One Million Community Health Workers

One Million Community Health Workers

Community health workers, means to universal health care by Bernard Muthaka

As the new Government works out a formula for delivering on the campaign pledge regarding provision of health care, experts say that deployment of community health workers holds the key to extending health care delivery and improving health outcomes.

They say there is good evidence that when implemented well, community based health programs reduce infant and child mortality and morbidity; increase numbers of women delivering in health institutions and increase immunization rates.

Writing in the current issue of the Bulletin of the World Health Organization, the authors say their findings had shown that community health workers (CHWs), who currently work virtually as volunteers, can be particularly effective for addressing the most common causes of pediatric mortality and morbidity, such as pneumonia, diarrhea, under-nutrition, malaria and HIV/Aids.
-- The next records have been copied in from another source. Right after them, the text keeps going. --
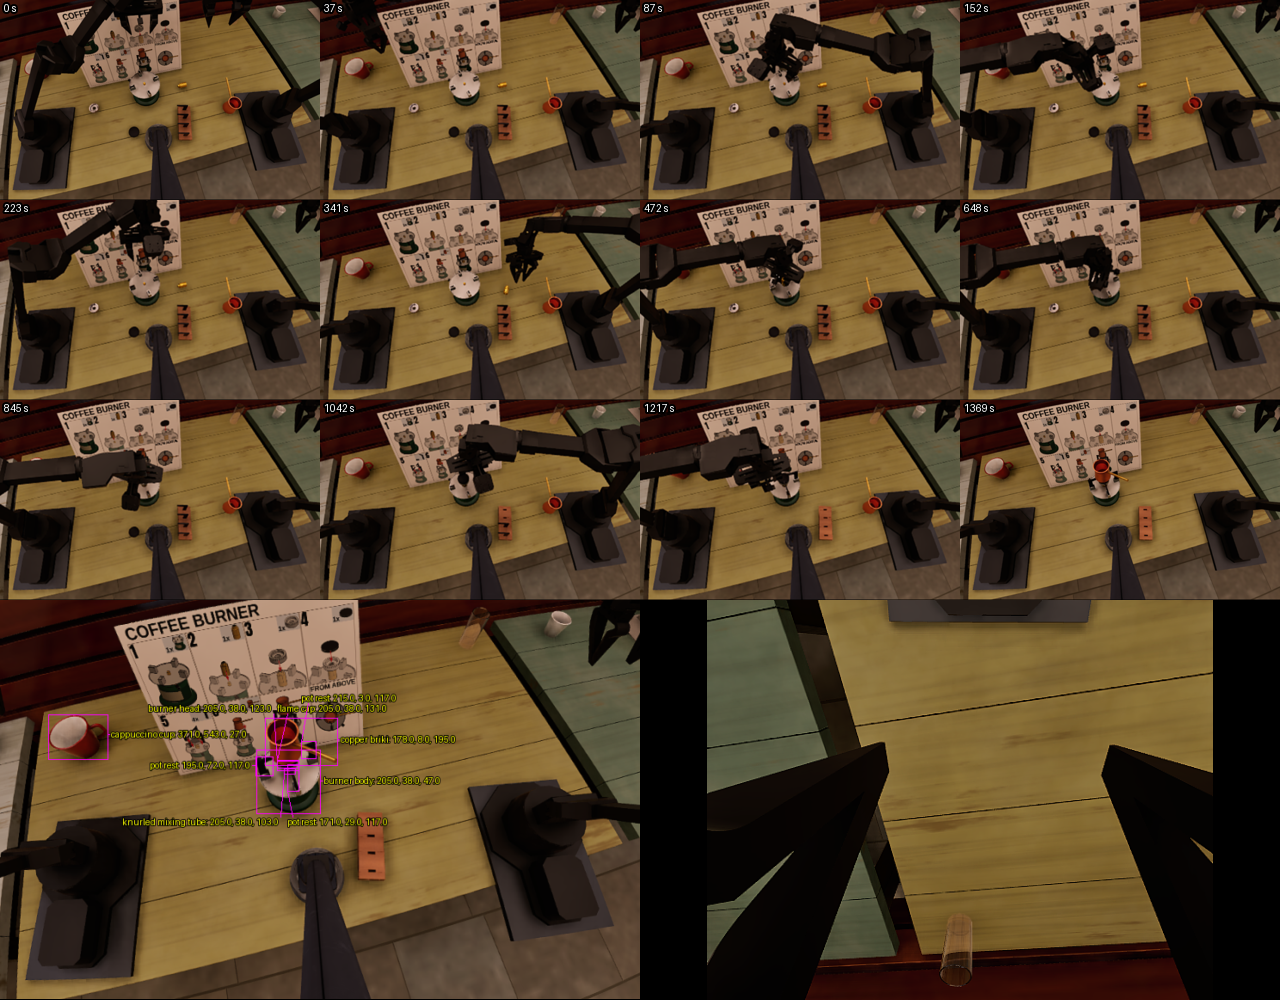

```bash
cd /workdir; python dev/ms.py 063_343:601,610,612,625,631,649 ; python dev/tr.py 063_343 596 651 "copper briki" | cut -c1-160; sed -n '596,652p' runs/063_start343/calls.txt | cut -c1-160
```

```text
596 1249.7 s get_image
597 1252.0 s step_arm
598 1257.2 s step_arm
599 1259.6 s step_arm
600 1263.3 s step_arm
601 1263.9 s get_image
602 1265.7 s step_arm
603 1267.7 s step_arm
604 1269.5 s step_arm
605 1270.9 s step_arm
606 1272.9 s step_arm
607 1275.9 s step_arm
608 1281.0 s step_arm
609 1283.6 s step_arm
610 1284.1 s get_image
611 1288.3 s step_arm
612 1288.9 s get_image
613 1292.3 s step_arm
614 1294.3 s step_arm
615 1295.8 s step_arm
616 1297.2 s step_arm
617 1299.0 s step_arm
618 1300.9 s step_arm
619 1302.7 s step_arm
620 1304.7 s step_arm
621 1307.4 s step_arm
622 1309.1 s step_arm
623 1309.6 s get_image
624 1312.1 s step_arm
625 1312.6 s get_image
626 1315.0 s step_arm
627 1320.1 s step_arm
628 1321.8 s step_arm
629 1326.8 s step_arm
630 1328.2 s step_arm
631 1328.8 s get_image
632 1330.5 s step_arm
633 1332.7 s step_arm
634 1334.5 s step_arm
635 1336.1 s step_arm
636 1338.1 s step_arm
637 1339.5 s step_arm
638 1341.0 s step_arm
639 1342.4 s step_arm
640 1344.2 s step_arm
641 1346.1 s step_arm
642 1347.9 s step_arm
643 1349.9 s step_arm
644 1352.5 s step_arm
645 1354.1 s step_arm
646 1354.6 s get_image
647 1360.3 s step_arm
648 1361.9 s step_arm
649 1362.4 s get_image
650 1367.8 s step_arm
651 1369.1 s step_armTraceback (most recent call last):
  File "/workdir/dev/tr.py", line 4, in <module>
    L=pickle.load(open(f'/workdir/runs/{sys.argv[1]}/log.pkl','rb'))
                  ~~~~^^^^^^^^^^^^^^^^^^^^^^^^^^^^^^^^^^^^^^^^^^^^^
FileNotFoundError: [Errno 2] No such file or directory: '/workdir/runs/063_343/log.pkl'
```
CHWs are lay people who live in the communities they serve. They function as a critical link between those communities and the primary- health-care system.  However, they receive little recognition, training or remuneration.

Much of the hesitation in incorporating them into the formal health system has been brought about by lack of data on what it would cost, even though the positive impact of their work has been recognized in many pilot programs.

For instance, Kenya recently experimented with allowing them to provide long-term contraception methods to bridge the need for modern family planning methods.  Previously, CHWs were only allowed to distribute contraceptive pills and condoms.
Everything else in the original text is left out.